I wish I was being hyperbolic, but unfortunately, DHS is actively asserting the material support bar in cases where it clearly should not be raised.  Thousands, yes, thousands of refugees who worked for U.S. backed and funded organizations overseas have been denied status – or their cases placed on hold – because of the material support bar.  Our firm is currently representing several individuals who are in this predicament.  The following is the true story of two of our clients:

Our clients, the “M brothers” grew up in war-torn northern Sri Lanka.  As teenagers, their father was beaten and kidnapped in front of them by a Sri Lankan government backed organization.  Two days later, the same organization kidnapped the M brothers and turned them into slave laborers.  Over the course of several days, they were tortured and forced to work digging ditches.  Eventually, they were able to escape, and made their way to the U.S. where they applied for political asylum.  In several hours of extremely difficult testimony, they described the horrific physical and psychological torture carried out on them by this organization.  After their testimony, the lawyer for DHS argued that because the M brothers dug ditches, at gunpoint, they provided material support to a terrorist organization (even though the organization was an official part of the Sri Lankan government, which received over $20 million in funding during the year of the relevant events).  It has been two-years since the M brothers have testified, and there is still no decision on their case.  Once the word terrorism was used, their case became submerged in a politically bureaucratic morass that shows no signs of loosening.

D.  What’s the impact?

DHS has interpreted and implemented Congress’ words in the broadest possible fashion.  Its legal position, however, is untenable.  In enacting the material support bar, Congress’s intent was to deny relief to persons who made a moral choice to assist those who have engaged in terrorist activity. A rational reading of the statute should include an implied exception, at the very least, for those who acted under duress or who did not possess the requisite intent that would be required to attach personal culpability.

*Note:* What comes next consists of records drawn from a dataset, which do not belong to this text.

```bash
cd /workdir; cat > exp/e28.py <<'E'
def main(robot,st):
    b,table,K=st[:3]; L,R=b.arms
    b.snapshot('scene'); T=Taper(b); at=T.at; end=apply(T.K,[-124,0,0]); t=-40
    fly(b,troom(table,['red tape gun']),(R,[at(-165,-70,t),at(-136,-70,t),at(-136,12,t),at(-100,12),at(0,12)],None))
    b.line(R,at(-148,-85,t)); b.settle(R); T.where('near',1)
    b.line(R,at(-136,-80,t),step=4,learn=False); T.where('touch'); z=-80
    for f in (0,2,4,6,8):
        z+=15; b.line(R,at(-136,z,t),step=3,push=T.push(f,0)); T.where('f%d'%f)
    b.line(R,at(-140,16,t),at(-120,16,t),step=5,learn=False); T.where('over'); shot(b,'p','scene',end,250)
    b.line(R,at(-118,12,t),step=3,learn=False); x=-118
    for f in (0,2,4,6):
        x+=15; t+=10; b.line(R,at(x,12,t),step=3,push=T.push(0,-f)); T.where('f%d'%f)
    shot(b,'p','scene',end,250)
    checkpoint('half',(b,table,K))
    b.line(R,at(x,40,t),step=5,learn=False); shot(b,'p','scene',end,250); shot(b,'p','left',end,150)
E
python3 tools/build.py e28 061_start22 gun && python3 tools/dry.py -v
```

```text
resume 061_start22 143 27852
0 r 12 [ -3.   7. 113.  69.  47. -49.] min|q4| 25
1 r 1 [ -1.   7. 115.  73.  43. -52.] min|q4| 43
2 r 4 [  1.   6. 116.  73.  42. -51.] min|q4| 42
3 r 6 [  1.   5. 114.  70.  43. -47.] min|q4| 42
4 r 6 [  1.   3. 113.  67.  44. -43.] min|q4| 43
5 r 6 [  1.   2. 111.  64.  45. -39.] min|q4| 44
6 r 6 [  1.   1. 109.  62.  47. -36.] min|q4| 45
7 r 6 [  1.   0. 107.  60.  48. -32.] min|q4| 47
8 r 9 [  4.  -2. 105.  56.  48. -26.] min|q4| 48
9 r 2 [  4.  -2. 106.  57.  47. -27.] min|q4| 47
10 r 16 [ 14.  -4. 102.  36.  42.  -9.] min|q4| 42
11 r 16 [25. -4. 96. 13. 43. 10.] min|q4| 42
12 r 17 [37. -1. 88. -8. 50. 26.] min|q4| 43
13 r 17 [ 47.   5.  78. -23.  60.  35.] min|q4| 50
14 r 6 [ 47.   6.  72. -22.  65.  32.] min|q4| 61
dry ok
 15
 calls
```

No rational law or public policy can justify denying relief to a victim of a terrorist organization, as is the case of the M brothers.  DHS’ efforts to apply the “material support” bar to genuine victims of terrorists ignores the intent of the statute, wastes government resources, and delegitimizes its efforts to exclude actual terrorists and those who pose a legitimate threat to the United States.  Hopefully, rationality will prevail at some point.  But given the politicization of terrorism in the public discourse, I fear that it will be years, if ever, that we will see such rational thinking.